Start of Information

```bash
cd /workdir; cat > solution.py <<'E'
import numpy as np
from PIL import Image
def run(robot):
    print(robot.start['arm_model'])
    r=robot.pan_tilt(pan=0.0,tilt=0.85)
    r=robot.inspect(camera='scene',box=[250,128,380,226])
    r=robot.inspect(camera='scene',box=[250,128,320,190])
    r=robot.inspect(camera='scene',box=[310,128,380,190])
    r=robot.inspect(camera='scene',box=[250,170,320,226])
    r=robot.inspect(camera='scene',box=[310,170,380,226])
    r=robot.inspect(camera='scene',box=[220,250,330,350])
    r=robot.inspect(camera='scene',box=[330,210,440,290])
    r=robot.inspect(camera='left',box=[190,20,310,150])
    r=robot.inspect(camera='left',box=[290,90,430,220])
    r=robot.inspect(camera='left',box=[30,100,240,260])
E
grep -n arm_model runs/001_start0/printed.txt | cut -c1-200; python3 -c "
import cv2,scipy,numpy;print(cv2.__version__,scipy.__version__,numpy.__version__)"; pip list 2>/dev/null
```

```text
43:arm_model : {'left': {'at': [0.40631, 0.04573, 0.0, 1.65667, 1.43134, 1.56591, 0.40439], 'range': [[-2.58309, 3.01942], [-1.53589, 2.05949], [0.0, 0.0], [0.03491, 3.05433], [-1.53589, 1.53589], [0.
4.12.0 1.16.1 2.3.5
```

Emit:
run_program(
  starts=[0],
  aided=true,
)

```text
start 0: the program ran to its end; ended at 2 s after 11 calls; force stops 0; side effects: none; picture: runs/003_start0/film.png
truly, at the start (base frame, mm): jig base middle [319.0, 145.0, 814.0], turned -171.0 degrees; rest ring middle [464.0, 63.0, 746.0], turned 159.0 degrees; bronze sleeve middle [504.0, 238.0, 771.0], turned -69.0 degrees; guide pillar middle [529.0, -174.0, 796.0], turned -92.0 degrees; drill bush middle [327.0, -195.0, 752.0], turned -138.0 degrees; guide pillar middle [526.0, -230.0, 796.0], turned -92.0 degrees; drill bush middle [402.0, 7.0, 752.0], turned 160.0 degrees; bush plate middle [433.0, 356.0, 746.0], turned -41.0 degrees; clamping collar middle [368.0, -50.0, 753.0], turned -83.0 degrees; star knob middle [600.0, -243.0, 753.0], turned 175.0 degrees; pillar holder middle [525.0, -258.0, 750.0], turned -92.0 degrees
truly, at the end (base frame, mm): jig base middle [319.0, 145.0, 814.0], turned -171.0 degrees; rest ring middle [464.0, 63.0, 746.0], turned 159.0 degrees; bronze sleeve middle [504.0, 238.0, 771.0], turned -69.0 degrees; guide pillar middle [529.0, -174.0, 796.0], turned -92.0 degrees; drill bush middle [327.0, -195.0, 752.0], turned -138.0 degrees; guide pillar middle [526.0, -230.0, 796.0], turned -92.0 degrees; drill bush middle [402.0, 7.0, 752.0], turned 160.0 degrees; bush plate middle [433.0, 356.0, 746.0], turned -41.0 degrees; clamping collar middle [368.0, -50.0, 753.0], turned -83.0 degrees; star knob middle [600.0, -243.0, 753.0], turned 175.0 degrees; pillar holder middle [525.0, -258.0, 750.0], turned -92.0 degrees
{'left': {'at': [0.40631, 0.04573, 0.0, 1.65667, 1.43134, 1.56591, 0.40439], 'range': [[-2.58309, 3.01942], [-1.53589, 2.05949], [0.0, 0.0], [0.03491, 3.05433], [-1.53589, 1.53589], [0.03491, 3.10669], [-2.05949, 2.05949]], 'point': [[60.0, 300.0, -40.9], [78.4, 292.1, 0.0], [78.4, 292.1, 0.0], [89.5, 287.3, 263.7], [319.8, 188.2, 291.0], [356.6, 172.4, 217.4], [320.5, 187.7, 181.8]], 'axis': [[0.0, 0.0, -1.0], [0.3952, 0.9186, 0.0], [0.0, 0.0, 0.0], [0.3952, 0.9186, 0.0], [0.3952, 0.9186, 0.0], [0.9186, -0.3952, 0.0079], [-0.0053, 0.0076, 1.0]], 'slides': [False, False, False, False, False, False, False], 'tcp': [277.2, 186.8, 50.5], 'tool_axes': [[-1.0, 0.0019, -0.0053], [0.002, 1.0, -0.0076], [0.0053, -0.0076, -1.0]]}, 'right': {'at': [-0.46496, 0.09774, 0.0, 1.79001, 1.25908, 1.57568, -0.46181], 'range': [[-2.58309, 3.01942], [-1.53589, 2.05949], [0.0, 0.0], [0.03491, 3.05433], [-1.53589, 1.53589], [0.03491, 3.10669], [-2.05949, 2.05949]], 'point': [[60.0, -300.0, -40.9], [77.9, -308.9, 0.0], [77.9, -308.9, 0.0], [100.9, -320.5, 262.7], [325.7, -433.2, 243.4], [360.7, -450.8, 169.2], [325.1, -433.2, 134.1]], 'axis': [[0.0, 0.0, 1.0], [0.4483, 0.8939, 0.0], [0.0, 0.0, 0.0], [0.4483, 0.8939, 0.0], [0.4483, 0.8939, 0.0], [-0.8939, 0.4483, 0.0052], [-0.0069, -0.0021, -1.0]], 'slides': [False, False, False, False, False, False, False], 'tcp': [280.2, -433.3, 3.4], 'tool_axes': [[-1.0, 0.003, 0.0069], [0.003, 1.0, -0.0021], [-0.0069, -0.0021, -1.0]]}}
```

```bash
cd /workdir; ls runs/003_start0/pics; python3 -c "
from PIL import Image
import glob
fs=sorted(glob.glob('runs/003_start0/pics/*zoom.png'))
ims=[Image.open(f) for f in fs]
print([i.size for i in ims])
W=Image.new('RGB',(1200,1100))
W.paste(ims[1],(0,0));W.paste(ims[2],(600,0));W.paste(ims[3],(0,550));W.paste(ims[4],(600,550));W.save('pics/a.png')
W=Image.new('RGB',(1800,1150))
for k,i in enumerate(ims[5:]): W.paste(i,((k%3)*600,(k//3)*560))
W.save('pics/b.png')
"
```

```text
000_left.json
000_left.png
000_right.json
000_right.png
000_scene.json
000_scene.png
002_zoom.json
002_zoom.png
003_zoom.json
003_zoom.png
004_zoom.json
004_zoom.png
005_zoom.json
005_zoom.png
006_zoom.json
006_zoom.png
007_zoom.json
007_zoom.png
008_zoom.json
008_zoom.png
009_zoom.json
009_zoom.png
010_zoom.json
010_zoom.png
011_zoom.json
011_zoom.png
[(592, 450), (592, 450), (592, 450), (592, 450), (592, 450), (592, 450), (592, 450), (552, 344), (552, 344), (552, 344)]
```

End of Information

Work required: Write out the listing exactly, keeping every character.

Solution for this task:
```bash
cd /workdir; cat > solution.py <<'E'
import numpy as np
from PIL import Image
def run(robot):
    print(robot.start['arm_model'])
    r=robot.pan_tilt(pan=0.0,tilt=0.85)
    r=robot.inspect(camera='scene',box=[250,128,380,226])
    r=robot.inspect(camera='scene',box=[250,128,320,190])
    r=robot.inspect(camera='scene',box=[310,128,380,190])
    r=robot.inspect(camera='scene',box=[250,170,320,226])
    r=robot.inspect(camera='scene',box=[310,170,380,226])
    r=robot.inspect(camera='scene',box=[220,250,330,350])
    r=robot.inspect(camera='scene',box=[330,210,440,290])
    r=robot.inspect(camera='left',box=[190,20,310,150])
    r=robot.inspect(camera='left',box=[290,90,430,220])
    r=robot.inspect(camera='left',box=[30,100,240,260])
E
grep -n arm_model runs/001_start0/printed.txt | cut -c1-200; python3 -c "
import cv2,scipy,numpy;print(cv2.__version__,scipy.__version__,numpy.__version__)"; pip list 2>/dev/null
```

```text
43:arm_model : {'left': {'at': [0.40631, 0.04573, 0.0, 1.65667, 1.43134, 1.56591, 0.40439], 'range': [[-2.58309, 3.01942], [-1.53589, 2.05949], [0.0, 0.0], [0.03491, 3.05433], [-1.53589, 1.53589], [0.
4.12.0 1.16.1 2.3.5
```

Emit:
run_program(
  starts=[0],
  aided=true,
)

```text
start 0: the program ran to its end; ended at 2 s after 11 calls; force stops 0; side effects: none; picture: runs/003_start0/film.png
truly, at the start (base frame, mm): jig base middle [319.0, 145.0, 814.0], turned -171.0 degrees; rest ring middle [464.0, 63.0, 746.0], turned 159.0 degrees; bronze sleeve middle [504.0, 238.0, 771.0], turned -69.0 degrees; guide pillar middle [529.0, -174.0, 796.0], turned -92.0 degrees; drill bush middle [327.0, -195.0, 752.0], turned -138.0 degrees; guide pillar middle [526.0, -230.0, 796.0], turned -92.0 degrees; drill bush middle [402.0, 7.0, 752.0], turned 160.0 degrees; bush plate middle [433.0, 356.0, 746.0], turned -41.0 degrees; clamping collar middle [368.0, -50.0, 753.0], turned -83.0 degrees; star knob middle [600.0, -243.0, 753.0], turned 175.0 degrees; pillar holder middle [525.0, -258.0, 750.0], turned -92.0 degrees
truly, at the end (base frame, mm): jig base middle [319.0, 145.0, 814.0], turned -171.0 degrees; rest ring middle [464.0, 63.0, 746.0], turned 159.0 degrees; bronze sleeve middle [504.0, 238.0, 771.0], turned -69.0 degrees; guide pillar middle [529.0, -174.0, 796.0], turned -92.0 degrees; drill bush middle [327.0, -195.0, 752.0], turned -138.0 degrees; guide pillar middle [526.0, -230.0, 796.0], turned -92.0 degrees; drill bush middle [402.0, 7.0, 752.0], turned 160.0 degrees; bush plate middle [433.0, 356.0, 746.0], turned -41.0 degrees; clamping collar middle [368.0, -50.0, 753.0], turned -83.0 degrees; star knob middle [600.0, -243.0, 753.0], turned 175.0 degrees; pillar holder middle [525.0, -258.0, 750.0], turned -92.0 degrees
{'left': {'at': [0.40631, 0.04573, 0.0, 1.65667, 1.43134, 1.56591, 0.40439], 'range': [[-2.58309, 3.01942], [-1.53589, 2.05949], [0.0, 0.0], [0.03491, 3.05433], [-1.53589, 1.53589], [0.03491, 3.10669], [-2.05949, 2.05949]], 'point': [[60.0, 300.0, -40.9], [78.4, 292.1, 0.0], [78.4, 292.1, 0.0], [89.5, 287.3, 263.7], [319.8, 188.2, 291.0], [356.6, 172.4, 217.4], [320.5, 187.7, 181.8]], 'axis': [[0.0, 0.0, -1.0], [0.3952, 0.9186, 0.0], [0.0, 0.0, 0.0], [0.3952, 0.9186, 0.0], [0.3952, 0.9186, 0.0], [0.9186, -0.3952, 0.0079], [-0.0053, 0.0076, 1.0]], 'slides': [False, False, False, False, False, False, False], 'tcp': [277.2, 186.8, 50.5], 'tool_axes': [[-1.0, 0.0019, -0.0053], [0.002, 1.0, -0.0076], [0.0053, -0.0076, -1.0]]}, 'right': {'at': [-0.46496, 0.09774, 0.0, 1.79001, 1.25908, 1.57568, -0.46181], 'range': [[-2.58309, 3.01942], [-1.53589, 2.05949], [0.0, 0.0], [0.03491, 3.05433], [-1.53589, 1.53589], [0.03491, 3.10669], [-2.05949, 2.05949]], 'point': [[60.0, -300.0, -40.9], [77.9, -308.9, 0.0], [77.9, -308.9, 0.0], [100.9, -320.5, 262.7], [325.7, -433.2, 243.4], [360.7, -450.8, 169.2], [325.1, -433.2, 134.1]], 'axis': [[0.0, 0.0, 1.0], [0.4483, 0.8939, 0.0], [0.0, 0.0, 0.0], [0.4483, 0.8939, 0.0], [0.4483, 0.8939, 0.0], [-0.8939, 0.4483, 0.0052], [-0.0069, -0.0021, -1.0]], 'slides': [False, False, False, False, False, False, False], 'tcp': [280.2, -433.3, 3.4], 'tool_axes': [[-1.0, 0.003, 0.0069], [0.003, 1.0, -0.0021], [-0.0069, -0.0021, -1.0]]}}
```

```bash
cd /workdir; ls runs/003_start0/pics; python3 -c "
from PIL import Image
import glob
fs=sorted(glob.glob('runs/003_start0/pics/*zoom.png'))
ims=[Image.open(f) for f in fs]
print([i.size for i in ims])
W=Image.new('RGB',(1200,1100))
W.paste(ims[1],(0,0));W.paste(ims[2],(600,0));W.paste(ims[3],(0,550));W.paste(ims[4],(600,550));W.save('pics/a.png')
W=Image.new('RGB',(1800,1150))
for k,i in enumerate(ims[5:]): W.paste(i,((k%3)*600,(k//3)*560))
W.save('pics/b.png')
"
```

```text
000_left.json
000_left.png
000_right.json
000_right.png
000_scene.json
000_scene.png
002_zoom.json
002_zoom.png
003_zoom.json
003_zoom.png
004_zoom.json
004_zoom.png
005_zoom.json
005_zoom.png
006_zoom.json
006_zoom.png
007_zoom.json
007_zoom.png
008_zoom.json
008_zoom.png
009_zoom.json
009_zoom.png
010_zoom.json
010_zoom.png
011_zoom.json
011_zoom.png
[(592, 450), (592, 450), (592, 450), (592, 450), (592, 450), (592, 450), (592, 450), (552, 344), (552, 344), (552, 344)]
```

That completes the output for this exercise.